Como se pode notar, ao falar do céu nos termos da visão de Deus, a teologia não compreende tal visão como meramente intelectual. Ao contrário, a visão beatífica abraça todos os aspectos e todas as dimensões da vida humana. Nesse sentido, os textos joaninos que associam a “vida” com Jesus Cristo são particularmente significativos (cf. Jo 3,36; 5,24; 6,47.53-54; 11,25; 17,3; 1Jo 3,14). Atualmente a teologia está mais consciente de que no Novo Testamento e na Tradição aparecem outros elementos importantes para descrever a realidade inefável do céu. Um deles é o da comunhão de vida e de amor com Deus. Assim o elemento da comunhão dos santos ajuda a entrar mais profundamente no mistério do céu. Nesse sentido, vale a pena citar e aprofundar um texto de Santo Tomás de Aquino.
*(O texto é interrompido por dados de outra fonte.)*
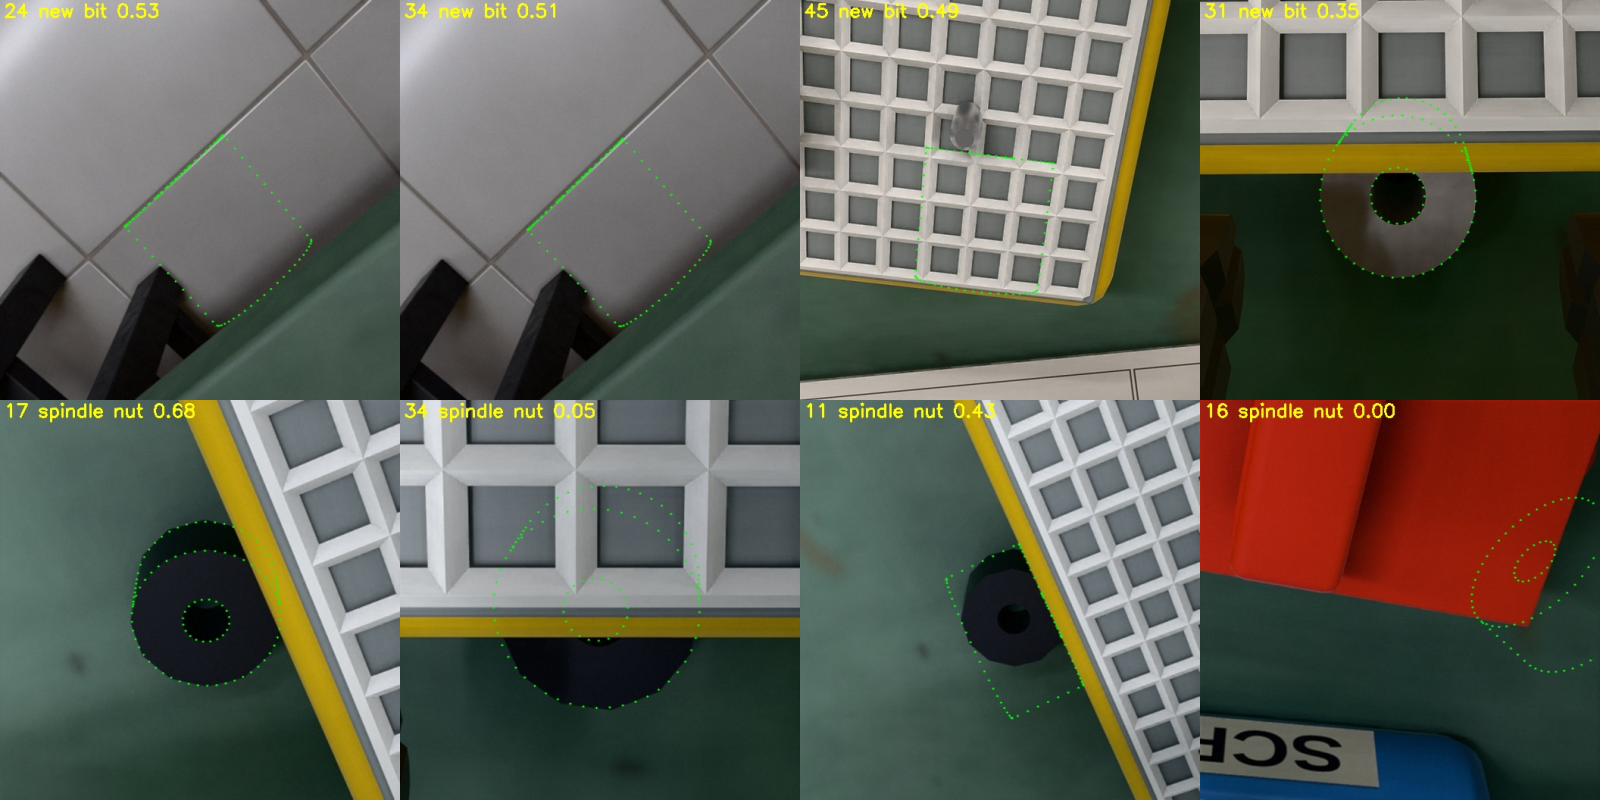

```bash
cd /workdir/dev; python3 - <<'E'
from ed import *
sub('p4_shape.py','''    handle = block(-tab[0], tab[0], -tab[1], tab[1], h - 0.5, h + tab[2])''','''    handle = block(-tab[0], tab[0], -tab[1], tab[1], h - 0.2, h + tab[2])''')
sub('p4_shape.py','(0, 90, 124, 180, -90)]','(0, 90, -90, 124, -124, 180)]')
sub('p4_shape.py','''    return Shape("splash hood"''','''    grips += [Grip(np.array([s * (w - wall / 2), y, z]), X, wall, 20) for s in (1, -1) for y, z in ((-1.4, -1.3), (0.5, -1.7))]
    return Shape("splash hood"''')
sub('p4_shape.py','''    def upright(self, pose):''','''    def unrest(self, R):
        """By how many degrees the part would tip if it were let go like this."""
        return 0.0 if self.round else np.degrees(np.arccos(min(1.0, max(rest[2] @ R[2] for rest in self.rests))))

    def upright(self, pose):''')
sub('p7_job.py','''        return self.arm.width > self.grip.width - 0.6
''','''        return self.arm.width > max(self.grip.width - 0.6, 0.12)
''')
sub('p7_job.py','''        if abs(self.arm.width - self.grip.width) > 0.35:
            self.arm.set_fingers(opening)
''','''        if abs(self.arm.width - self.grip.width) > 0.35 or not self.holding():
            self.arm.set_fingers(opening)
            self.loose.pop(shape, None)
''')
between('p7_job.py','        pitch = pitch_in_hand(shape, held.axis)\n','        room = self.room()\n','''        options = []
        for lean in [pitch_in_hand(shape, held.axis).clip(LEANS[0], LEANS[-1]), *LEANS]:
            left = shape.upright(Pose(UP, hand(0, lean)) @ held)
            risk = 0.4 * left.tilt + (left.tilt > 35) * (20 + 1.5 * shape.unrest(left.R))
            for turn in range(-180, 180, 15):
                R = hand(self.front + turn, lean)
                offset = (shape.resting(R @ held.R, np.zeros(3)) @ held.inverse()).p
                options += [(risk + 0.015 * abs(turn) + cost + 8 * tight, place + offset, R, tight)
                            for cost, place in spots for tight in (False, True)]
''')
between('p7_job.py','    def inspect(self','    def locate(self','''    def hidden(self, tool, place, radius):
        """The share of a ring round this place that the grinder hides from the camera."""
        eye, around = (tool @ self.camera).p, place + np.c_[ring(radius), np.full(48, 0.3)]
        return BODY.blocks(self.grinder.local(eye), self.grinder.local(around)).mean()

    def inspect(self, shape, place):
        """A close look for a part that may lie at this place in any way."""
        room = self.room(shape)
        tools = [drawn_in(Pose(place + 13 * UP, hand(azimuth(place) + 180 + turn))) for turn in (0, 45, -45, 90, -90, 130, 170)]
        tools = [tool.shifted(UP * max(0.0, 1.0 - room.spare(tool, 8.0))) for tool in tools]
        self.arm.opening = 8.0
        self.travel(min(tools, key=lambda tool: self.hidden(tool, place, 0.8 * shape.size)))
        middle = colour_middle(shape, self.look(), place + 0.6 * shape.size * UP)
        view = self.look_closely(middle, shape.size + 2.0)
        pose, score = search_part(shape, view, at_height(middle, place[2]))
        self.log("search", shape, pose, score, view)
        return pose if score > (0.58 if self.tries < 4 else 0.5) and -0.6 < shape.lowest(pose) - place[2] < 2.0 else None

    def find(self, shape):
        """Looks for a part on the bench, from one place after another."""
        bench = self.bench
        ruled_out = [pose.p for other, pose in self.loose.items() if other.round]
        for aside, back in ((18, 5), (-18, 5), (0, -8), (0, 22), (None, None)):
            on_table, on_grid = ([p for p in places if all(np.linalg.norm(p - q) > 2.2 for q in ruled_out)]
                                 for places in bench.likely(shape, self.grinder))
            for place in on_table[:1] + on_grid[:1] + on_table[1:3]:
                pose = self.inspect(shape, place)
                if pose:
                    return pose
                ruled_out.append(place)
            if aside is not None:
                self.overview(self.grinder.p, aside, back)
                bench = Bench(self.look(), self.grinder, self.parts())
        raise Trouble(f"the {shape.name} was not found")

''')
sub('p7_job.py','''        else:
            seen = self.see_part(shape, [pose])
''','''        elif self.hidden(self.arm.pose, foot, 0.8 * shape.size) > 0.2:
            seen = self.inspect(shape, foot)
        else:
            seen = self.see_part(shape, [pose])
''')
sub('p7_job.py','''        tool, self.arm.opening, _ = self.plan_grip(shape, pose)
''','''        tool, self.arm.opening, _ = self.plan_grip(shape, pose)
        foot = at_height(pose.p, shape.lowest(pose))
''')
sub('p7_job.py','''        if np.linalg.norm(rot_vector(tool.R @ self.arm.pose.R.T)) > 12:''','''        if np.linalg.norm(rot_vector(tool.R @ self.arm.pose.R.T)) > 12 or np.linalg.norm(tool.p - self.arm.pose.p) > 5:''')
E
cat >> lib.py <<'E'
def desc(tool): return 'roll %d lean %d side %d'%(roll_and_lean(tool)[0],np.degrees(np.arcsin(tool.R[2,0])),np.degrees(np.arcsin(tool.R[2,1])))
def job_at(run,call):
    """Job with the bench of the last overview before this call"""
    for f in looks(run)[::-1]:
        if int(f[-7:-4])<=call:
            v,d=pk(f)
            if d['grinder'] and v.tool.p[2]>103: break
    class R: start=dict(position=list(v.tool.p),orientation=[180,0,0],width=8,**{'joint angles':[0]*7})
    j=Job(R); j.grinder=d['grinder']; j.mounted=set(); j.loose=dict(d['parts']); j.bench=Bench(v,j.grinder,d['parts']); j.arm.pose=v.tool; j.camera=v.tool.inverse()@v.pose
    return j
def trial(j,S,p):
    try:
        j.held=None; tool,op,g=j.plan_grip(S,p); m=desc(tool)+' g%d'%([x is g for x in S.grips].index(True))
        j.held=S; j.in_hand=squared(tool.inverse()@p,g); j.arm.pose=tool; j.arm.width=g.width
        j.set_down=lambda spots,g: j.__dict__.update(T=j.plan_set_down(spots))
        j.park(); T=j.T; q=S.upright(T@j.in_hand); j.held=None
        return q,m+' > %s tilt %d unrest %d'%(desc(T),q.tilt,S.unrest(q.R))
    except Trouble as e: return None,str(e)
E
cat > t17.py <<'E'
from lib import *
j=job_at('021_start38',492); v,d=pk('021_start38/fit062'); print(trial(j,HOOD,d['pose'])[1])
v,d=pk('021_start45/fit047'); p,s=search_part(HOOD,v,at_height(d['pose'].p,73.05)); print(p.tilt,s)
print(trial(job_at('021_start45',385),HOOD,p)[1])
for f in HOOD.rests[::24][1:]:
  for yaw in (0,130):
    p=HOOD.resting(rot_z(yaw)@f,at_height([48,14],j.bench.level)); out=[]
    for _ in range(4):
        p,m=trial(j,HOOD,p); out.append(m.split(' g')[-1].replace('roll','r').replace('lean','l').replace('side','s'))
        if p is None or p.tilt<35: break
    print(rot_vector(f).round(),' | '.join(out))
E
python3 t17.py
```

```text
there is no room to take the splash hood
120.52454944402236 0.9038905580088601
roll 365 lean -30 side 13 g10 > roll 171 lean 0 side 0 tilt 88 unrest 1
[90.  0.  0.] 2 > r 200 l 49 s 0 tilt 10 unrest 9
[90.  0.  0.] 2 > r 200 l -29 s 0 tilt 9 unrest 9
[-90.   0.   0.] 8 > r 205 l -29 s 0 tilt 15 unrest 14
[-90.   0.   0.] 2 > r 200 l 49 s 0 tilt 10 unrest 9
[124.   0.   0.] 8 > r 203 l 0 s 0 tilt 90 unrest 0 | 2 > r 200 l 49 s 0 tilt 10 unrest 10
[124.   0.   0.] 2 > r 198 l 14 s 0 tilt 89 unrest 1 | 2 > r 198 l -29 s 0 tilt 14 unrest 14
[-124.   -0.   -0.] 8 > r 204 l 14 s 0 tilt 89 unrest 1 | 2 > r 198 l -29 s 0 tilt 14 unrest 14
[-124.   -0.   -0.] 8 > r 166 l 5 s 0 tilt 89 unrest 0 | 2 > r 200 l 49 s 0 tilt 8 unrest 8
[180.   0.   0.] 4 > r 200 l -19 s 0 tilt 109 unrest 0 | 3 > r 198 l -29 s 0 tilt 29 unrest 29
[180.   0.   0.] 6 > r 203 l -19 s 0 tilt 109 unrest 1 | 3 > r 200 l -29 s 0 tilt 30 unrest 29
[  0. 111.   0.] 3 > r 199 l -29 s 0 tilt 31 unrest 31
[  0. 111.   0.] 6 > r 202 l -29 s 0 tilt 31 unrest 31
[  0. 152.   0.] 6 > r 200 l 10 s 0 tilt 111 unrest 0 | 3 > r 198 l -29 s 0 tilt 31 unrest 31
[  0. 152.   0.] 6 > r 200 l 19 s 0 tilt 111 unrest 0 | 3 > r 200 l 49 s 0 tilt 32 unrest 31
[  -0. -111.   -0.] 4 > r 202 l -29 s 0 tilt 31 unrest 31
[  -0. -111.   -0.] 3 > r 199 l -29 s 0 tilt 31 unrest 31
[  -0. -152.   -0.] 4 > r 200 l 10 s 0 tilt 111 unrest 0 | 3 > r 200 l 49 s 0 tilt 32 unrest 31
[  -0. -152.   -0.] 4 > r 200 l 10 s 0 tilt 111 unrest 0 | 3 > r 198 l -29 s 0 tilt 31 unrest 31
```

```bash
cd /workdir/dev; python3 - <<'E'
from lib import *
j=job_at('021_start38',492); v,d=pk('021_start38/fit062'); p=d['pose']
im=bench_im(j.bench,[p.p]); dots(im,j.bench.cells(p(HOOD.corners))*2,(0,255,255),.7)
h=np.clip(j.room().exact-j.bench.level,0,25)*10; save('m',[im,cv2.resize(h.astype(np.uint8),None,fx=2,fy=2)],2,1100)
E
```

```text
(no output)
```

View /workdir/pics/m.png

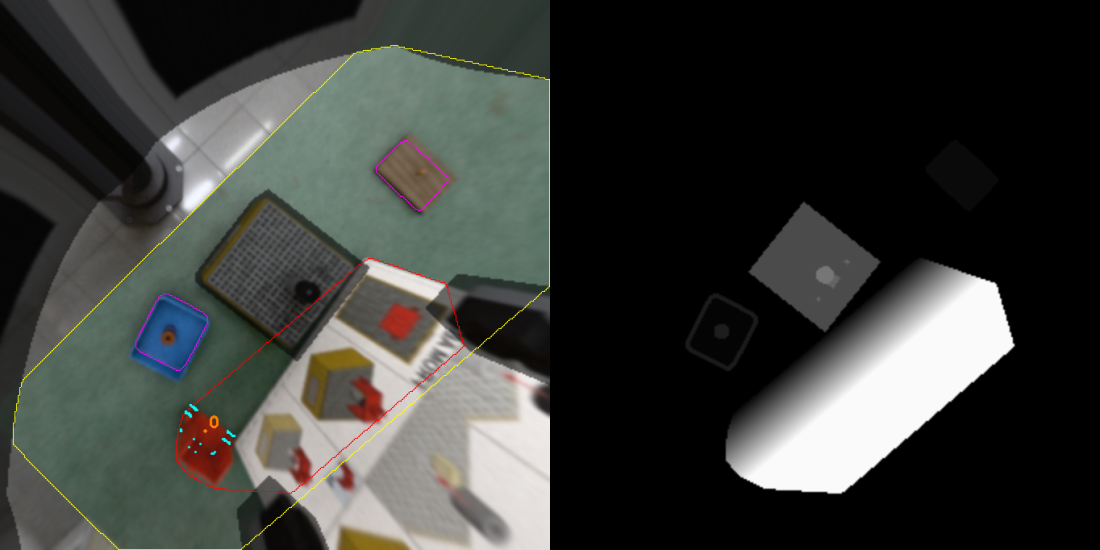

Na vida eterna a primeira coisa é que o homem se une a Deus. Portanto o próprio Deus é o prêmio e o fim de todos os esforços... Essa união consiste na perfeita visão: “No momento vemos como em um espelho, em enigma; mas então veremos face a face” (1Cor 13,12). Consiste também no sublime louvor (...) e igualmente na perfeita satisfação do desejo (...) na feliz comunhão de todos os beatos; e essa comunhão será muito aprazível porque cada um partilhará todos os bens com todos os outros. Portanto cada um amará o outro como a si mesmo, e por isso se comprazerá do bem do outro como próprio (Opusc. Theol., 2).

O céu não se limita a um ideal de felicidade privada e individualista, pois isso contradiz a própria concepção cristã da salvação: a felicidade autêntica e verdadeira sempre implica a comunhão com Deus e com os outros.

É preciso reafirmar que a comunhão com Deus não se dá por absorção, substituição ou anulação da identidade do ser criatura, mas pela sua participação real na natureza divina. “Como aqueles que veem a luz estão na luz e participam do seu esplendor, assim aqueles que veem Deus estão em Deus, participando de seu esplendor” (Santo Irineu, Adv. Haer., IV,20,5). O Deus Uno e Trino nos aceita na sua vida interior, na comunhão de amor do Pai, do Filho e do Espírito Santo. Tudo isso, porém, não significa que quem vai para o céu perca a sua identidade pessoal. Ao contrário, na união com Deus, a identidade pessoal alcança a sua mais plena realização. Assim a relação com Deus e a consistência própria da criatura crescem simultaneamente. Se o destino do homem é essa união com Deus em Cristo, quem a alcança se torna mais plenamente ele mesmo.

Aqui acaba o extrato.